2.3. Surgical Procedure of LPG with gastric tube reconstruction: conventional method.
As for all cases in LPG with conventional method, direct anastomosis between the esophagus and gastric tube by a circular stapler was performed. After the upper part of the stomach was fully mobilized, the abdominal esophagus was transected. The stomach was cut between the points of the distal three fourths of the lesser curvature and a half of the greater curvature, and a long gastric tube measuring 15 cm in length and 4 cm in width was made. The lower esophagus is anastomosed to the posterior wall of the gastric tube with a circular stapler inserted through a small opening made on the anterior wall of the stomach. Direct anastomosis between the esophagus and gastric tube was completed.

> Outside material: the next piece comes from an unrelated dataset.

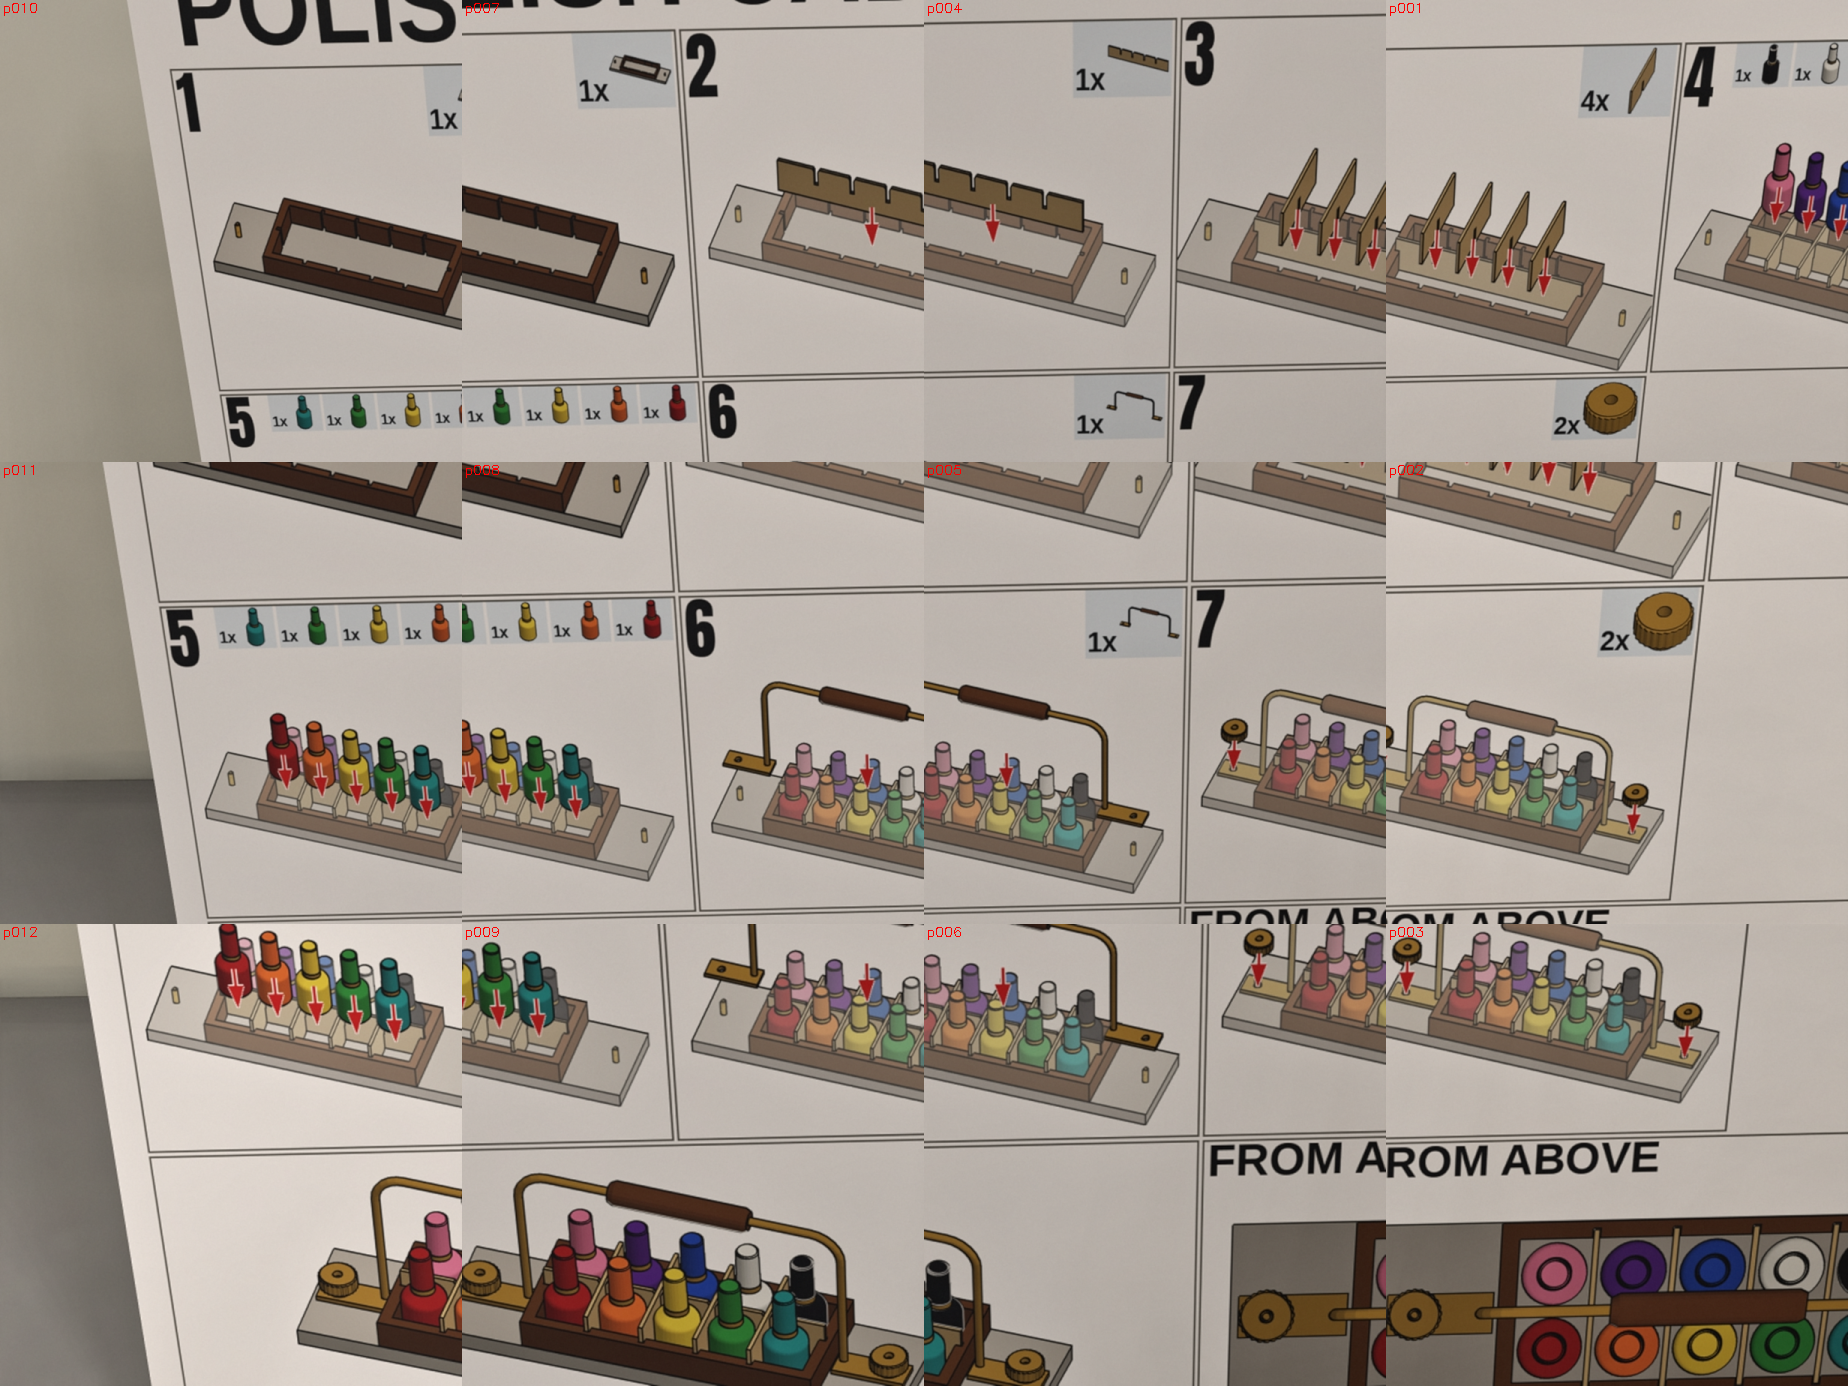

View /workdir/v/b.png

2.4. Evaluation of short- and long-term outcomes. Short- and long-term outcomes of 30 patients who underwent LPG with novel method were compared with those of 9 patients who underwent LPG with conventional method. We examined the following clinicopathological characteristics of all patients undergoing LPG, such as age, sex, body mass index (BMI), clinicopathological findings including tumor size, clinical TNM factors, pathological TNM factors. Surgical findings, such as operation time and blood loss, were also examined. We also examined the following data to evaluate the short- and long-term outcomes, such as postoperative mortality, start of diet food, postoperative hospital stay, postoperative complications defined as any condition requiring conservative or surgical treatment occurring within 30 days after the operation, including anastomotic leakage, anastomotic stenosis, pancreatic fistula, stasis, and postoperative general complications including respiratory, cardiovascular, and renal disorders, and enterocolitis. Postoperative complications were classified according to the Clavien-Dindo (CD) classification [18]. Patients were routinely followed-up by clinical visits every 6 months for 5 years at least. They consisted of a clinical examination, blood tests, thoraco-abdominal CT examination. Followed-up endoscopy was routinely performed at 1 year after operation to evaluate reflux esophagitis, classified according to the Los Angeles classification [19].
2.5. Statistical analysis. Quantitative data are given as the median and range. Differences between the two groups were assessed by the chi-square test, Fisher’s exact test, or Mann-Whitney U test as appropriate. A P-value < .05 was considered statistically significant. These analyses were carried out using SPSS ver. 24 (SPSS Inc., Chicago, IL, USA).